Genetic Cardiology - Δρ. Δημοσθένης Γ. Κατρίτσης

Inherited genes determine both the development and function of every organism. Consequently, pathological genes or mutations in normal genes can provide incorrect instructions to cells, potentially leading to the manifestation of a genetic disorder. Numerous cardiac diseases arise because of inherited pathological genes, making genetic testing of paramount importance. Examples of cardiovascular diseases caused by pathological genes include arrhythmias and cardiomyopathies. Genetic testing plays a crucial role in both diagnosing and subclassifying hereditary cardiovascular diseases and has become an essential component of the clinical evaluation of these patients.
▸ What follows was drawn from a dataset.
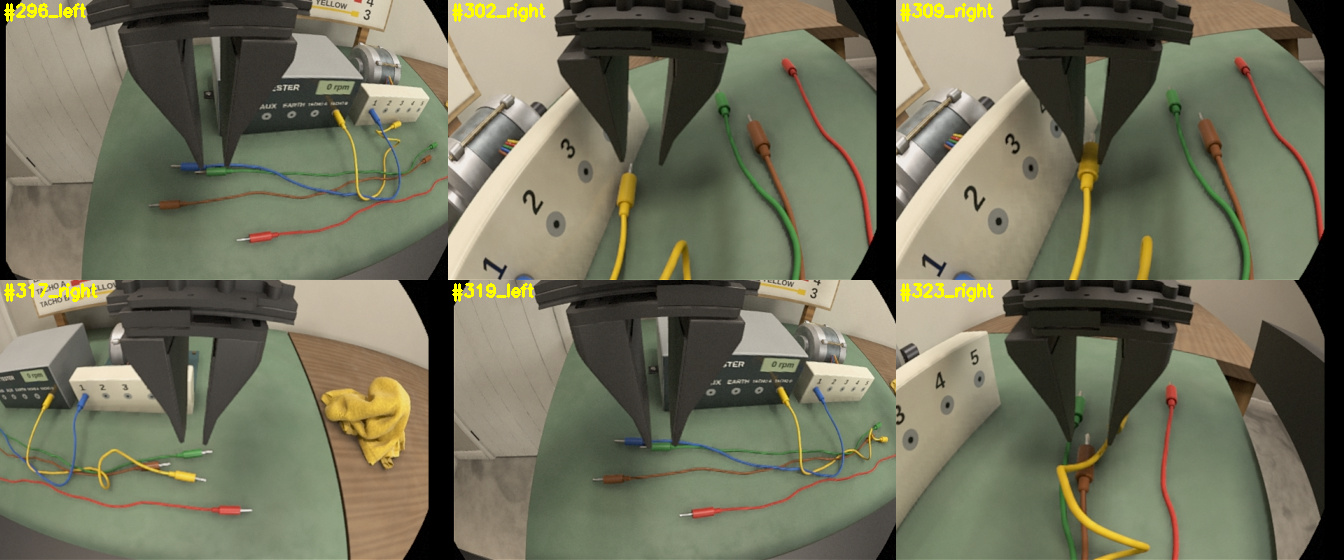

It can help establish an effective treatment plan, prevent sudden cardiac death, and identify potential risks for the patient’s relatives. Today, genetic cardiology is one of the fastest-growing fields, offering virtually unlimited diagnostic possibilities. In the future, therapeutic interventions targeting the patient’s DNA are also anticipated.

Genetic Causes of Arrhythmias

Genetically determined (inherited or acquired due to spontaneous mutations) cardiac arrhythmias represent a distinct category of cardiac disorders arising from alterations in the electrophysiological properties of the heart. Mutations in genes encoding specific ion channels form the basis of certain inheritable arrhythmogenic disorders that can occur in structurally normal hearts. These include Long QT Syndrome (LQTS), Short QT Syndrome (SQTS), Brugada Syndrome, catecholaminergic polymorphic ventricular tachycardia (CPVT), arrhythmogenic cardiomyopathies, and other related conditions.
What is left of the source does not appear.